According to current estimates, the public health expenditure is likely to touch only 1.8 per cent by the end of the present 11th Plan, against 3 per cent set at the beginning of the Plan period. The Planning Commission has now constituted a high-level expert group on universal health coverage under the chairmanship of Prof K Srinath Reddy to help define appropriate strategies.

“The report is awaited before the finalisation of the next Plan. Their recommendations will be an important input in defining a comprehensive health strategy for the next ten years,” sources said.

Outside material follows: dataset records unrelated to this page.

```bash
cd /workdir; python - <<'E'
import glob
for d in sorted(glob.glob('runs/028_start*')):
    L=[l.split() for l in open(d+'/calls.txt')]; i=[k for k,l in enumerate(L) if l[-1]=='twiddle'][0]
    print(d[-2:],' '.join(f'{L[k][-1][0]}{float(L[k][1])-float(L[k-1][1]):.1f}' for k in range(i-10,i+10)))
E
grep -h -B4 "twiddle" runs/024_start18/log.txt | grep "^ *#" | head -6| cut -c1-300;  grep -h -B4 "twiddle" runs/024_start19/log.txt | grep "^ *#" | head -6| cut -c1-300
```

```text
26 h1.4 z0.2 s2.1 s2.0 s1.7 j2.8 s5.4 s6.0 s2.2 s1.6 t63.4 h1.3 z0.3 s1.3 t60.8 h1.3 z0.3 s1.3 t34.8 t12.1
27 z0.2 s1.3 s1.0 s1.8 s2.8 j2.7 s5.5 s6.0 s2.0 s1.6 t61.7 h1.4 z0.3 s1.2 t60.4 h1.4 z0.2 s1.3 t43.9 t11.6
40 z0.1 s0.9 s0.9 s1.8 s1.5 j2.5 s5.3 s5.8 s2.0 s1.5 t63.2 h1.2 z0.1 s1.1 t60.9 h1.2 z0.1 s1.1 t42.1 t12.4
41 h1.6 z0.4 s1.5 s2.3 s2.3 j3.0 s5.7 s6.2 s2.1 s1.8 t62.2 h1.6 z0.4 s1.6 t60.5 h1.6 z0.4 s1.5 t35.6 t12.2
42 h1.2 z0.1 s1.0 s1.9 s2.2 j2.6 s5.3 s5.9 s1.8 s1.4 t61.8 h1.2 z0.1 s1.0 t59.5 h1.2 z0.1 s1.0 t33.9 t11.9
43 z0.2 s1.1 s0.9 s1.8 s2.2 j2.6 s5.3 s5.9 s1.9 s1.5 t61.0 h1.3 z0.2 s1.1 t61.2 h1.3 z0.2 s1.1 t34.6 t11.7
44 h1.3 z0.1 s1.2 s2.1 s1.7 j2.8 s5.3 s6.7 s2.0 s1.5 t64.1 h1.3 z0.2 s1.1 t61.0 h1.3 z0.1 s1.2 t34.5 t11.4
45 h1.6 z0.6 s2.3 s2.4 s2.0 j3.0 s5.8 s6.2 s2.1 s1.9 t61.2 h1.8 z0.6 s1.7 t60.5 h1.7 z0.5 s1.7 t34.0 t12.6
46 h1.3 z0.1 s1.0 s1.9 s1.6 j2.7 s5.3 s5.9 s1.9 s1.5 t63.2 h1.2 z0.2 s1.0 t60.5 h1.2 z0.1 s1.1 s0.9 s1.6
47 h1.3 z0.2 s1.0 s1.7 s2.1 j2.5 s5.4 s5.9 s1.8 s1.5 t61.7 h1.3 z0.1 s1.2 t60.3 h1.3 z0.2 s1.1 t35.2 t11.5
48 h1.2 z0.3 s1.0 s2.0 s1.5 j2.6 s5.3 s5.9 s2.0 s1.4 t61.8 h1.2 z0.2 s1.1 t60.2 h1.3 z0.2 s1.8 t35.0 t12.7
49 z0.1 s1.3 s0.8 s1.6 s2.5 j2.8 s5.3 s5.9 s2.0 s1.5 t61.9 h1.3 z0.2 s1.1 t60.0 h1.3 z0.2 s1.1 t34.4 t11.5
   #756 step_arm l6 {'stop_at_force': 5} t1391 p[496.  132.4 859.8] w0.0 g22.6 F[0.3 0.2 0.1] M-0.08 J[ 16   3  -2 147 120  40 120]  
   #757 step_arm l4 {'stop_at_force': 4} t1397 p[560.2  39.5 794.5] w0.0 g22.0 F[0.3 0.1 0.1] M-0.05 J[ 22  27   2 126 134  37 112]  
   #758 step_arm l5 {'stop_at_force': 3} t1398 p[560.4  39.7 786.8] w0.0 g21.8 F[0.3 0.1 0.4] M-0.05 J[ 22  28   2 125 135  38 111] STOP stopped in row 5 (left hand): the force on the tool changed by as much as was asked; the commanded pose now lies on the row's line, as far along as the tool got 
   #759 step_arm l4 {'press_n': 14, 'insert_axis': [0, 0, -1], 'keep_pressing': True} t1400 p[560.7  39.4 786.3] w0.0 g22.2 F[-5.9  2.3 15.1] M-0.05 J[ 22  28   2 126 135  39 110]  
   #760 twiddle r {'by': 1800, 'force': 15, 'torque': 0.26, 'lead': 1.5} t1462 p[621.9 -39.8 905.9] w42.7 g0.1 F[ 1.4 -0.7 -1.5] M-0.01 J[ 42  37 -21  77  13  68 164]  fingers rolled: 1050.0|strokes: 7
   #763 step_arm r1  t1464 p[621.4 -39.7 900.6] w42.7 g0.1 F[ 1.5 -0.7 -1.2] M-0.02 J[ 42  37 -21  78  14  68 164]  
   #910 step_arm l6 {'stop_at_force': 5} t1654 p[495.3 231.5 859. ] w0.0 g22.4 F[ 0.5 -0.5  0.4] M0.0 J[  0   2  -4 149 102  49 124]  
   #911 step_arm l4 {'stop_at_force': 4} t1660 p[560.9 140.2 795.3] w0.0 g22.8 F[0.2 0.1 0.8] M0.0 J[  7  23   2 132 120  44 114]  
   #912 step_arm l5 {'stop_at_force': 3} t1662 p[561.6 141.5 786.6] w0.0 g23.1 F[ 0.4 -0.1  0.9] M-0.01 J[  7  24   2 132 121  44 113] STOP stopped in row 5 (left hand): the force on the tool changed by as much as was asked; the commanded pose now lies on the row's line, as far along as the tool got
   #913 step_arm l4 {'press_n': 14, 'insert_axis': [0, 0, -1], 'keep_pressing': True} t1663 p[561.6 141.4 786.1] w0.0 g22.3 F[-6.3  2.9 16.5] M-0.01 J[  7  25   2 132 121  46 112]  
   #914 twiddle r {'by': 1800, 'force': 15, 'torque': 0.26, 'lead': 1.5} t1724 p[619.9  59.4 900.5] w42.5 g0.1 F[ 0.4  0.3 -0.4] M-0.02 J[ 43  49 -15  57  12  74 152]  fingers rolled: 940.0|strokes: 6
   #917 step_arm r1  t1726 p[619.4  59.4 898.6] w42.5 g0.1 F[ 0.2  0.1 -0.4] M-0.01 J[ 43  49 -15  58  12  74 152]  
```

“While the Twelfth Plan must re-strategise to achieve faster progress towards the set goals,  it must also define its health care strategy more broadly. The NRHM has focussed heavily on child birth and pre-natal care. It must however expand to a more comprehensive vision of health care, which includes service delivery for a much broader range of conditions, covering both preventive and curative services. The Twelfth Plan will prioritise convergence among all the existing National Health Programmes under the NRHM umbrella, namely those for mental health, AIDS control, deafness control, care of the elderly, information, education and communication, cancer control, tobacco control, cardiovascular diseases, oral health, fluorosis, human rabies control, and leptospirosis,” the sources said..

The Eleventh Plan had noted that although the total expenditure on health in India as a percentage of GDP was around 5 per cent, (which is roughly comparable to other developing countries), there was a disproportionally high reliance on private, particularly household’s out of pocket expenditure.  The Eleventh Plan sought to correct this imbalance by raising the share of public expenditure on health (both Plan and non-Plan) in the Centre and States taken together from less than 1 per cent of GDP in 2006-07 to 2 per cent to 3 per cent of GDP to be achieved over a period of time.